Can you get a mortgage on a holiday let?

The staycation has become increasingly popular in the UK. The website Statista reports that a record 60.45 nights were spent by staycationers in this country during 2019. It is further estimated that around 20% of those nights were spent in self-catering holiday let accommodation.

Unsurprisingly, given that growing demand, UK holiday home mortgages are becoming relatively commonplace with lenders actively competing for borrowers’ business.

Applications for holiday let mortgages must continue to be scrutinised carefully, of course, with a focus on both the applicant and the property itself – whether it is freehold or leasehold, for example, and the strength of the lettings business proposition.


How much can I borrow with a holiday let mortgage?

How much you can borrow depends on a whole host of factors relating to your own financial circumstances and the likely appeal of the property as a holiday let. Your projected rental income from holiday lets, of course, is a critical measure of the likely success of the business.

That measure is complicated by the fact that rental income is subject to – potentially extreme – seasonal variations (in contrast to the income from an assured shorthold tenancy, for instance). Your lender may calculate an anticipated rental income, therefore, based on the averages across low, mid, and high-season rates, with a stress test of potential variations and slumps in income influencing the rate of interest you might be offered.


What are the costs associated with a holiday let mortgage?

The principal cost is repayment of your holiday let mortgage, where the rate of interest you are offered is likely to make a significant impact. Those rates are typically higher than for either a standard residential mortgage or a buy to let mortgage – reflecting the increased risk of the transaction to the lender.

The cost of your mortgage repayments will also be determined by the size of the deposit you can offer and the price you paid for your second home.

As the HomeOwners Alliance (HOA) points out, you can offset the cost of mortgage interest repayments against your rental income as far as your income tax liabilities are concerned.

Furthermore, there are also special tax rules which apply to your income from a holiday let if it is let furnished. It must be furnished to allow “normal occupation” and be available as a holiday letting for at least 210 days of the year.

The costs of maintaining and keeping your second home in a good state of repair may prove more expensive than you imagined. At the same time, you must also take into account ongoing expenses such as insurance, council tax, and utilities, plus lettings and management agency fees.


Can I get a holiday let mortgage with bad credit?

While it is by no means impossible to secure a holiday let mortgage if you have a bad credit history, you are almost certain to find it difficult – with a limited pool of potential lenders.

Whatever type of mortgage you want to borrow, bad credit gets you off onto the wrong foot. For a holiday let mortgage, you are likely to be even more disadvantaged since you are competing for a relatively rare niche product.

A mortgage adviser specialising in applicants with bad credit and with expertise and experience in the market for holiday let properties may be able to offer help and guidance.


What about holiday let mortgages for overseas property?

If you want to buy a second home abroad, you may also need a holiday let mortgage. In that case, you have broadly two options – to arrange a mortgage through a local bank or lender in the country where you are looking to buy or arrange an overseas mortgage with a UK lender.

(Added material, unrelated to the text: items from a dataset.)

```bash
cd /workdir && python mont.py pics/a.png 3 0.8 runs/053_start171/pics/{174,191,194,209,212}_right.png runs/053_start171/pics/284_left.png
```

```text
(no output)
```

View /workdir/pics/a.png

If you chose local finance, you must be prepared to negotiate the potentially arcane rules and practices of your host country in a language with which you may not be perfectly fluent. You are also at far greater mercy of fluctuating foreign exchange rates.

A safer bet, therefore, might be to contact a holiday home mortgage broker who will find the most appropriate deal for you from one of the several UK lenders now specialising in overseas mortgages.